6. The method for optimizing sports field trajectories according to claim 1, characterized in that, Also includes: The original trajectory data is filtered using a filtering algorithm, and the filtered original trajectory data is used as the trajectory data of the sports field.

7. The method for optimizing sports field trajectories according to claim 6, characterized in that, The filtering algorithm used to filter the original trajectory data specifically includes: Set a corresponding initial window for each trajectory point of the original trajectory data, and calculate the local standard deviation of the trajectory points within the initial window; Adjust the corresponding initial window based on each of the local standard deviations; Based on each adjusted initial window, the corresponding trajectory points of the original trajectory data are filtered.

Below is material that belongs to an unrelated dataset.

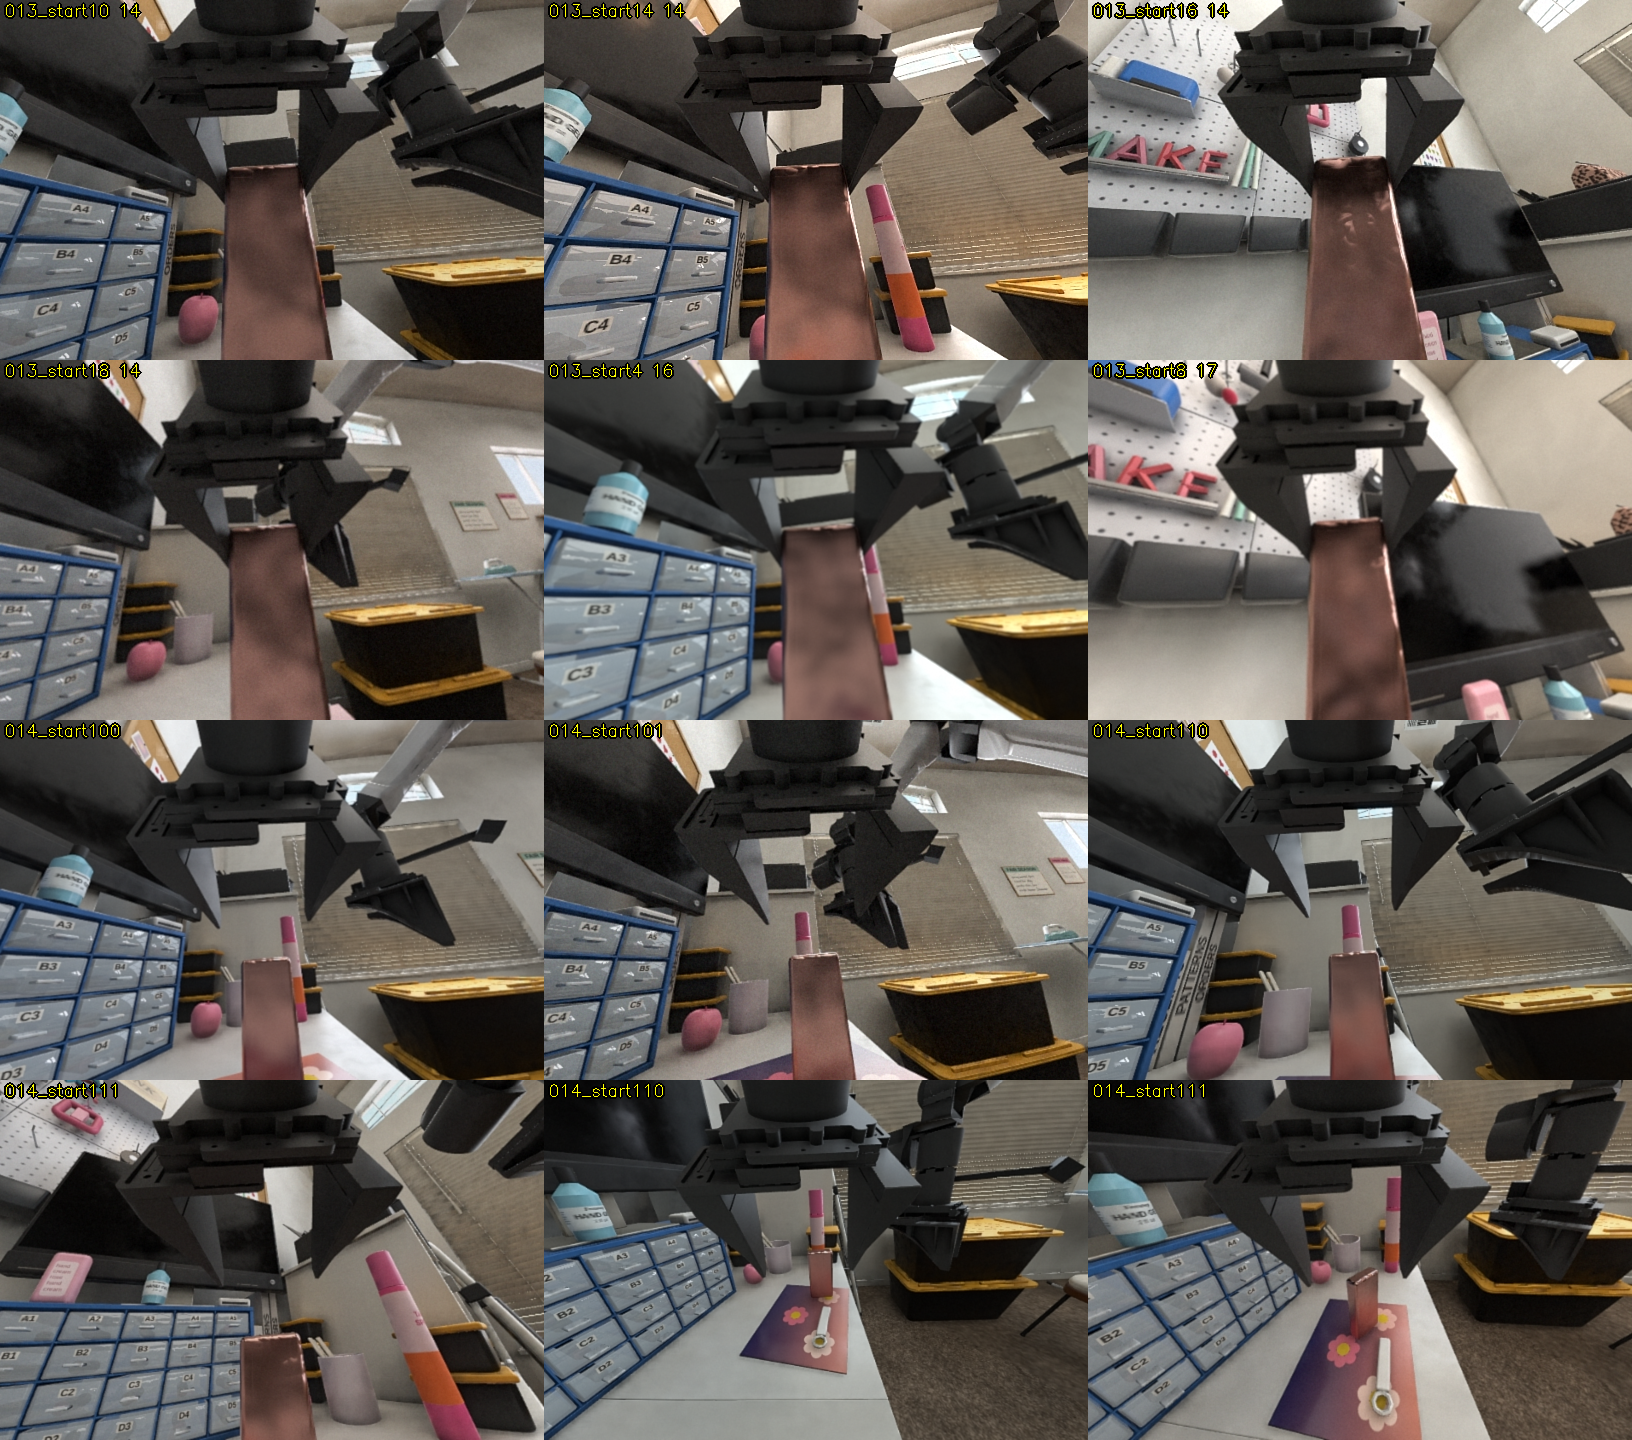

8. A sports field trajectory optimization device, applied to wearable smart devices, characterized in that, include: The feature analysis module is configured to: perform thinning processing on the acquired motion field trajectory data to obtain target sample data; Based on the first curve point and the first straight point of the target sample data, determine the first vector; Based on the curvature, position information, and velocity of all trajectory points in the target sample data, a second vector is determined; based on the first vector and the second vector, a curvature threshold is determined. Based on the curvature threshold and the curvature, identify the second curve point and the second straight point among all trajectory points; The fitting module is configured to fit the second curve point and the second straight point to determine the trajectory of the track; the first curve point and the first straight point are obtained by the user by labeling all trajectory points.

9. A wearable smart device, comprising a memory, a processor, and a computer program stored in the memory, characterized in that, The processor executes the computer program to implement the steps of the sports field trajectory optimization method according to any one of claims 1-7.

10. A computer program product, comprising a computer program, characterized in that, When executed by a processor, the computer program implements the steps of the sports field trajectory optimization method according to any one of claims 1-7.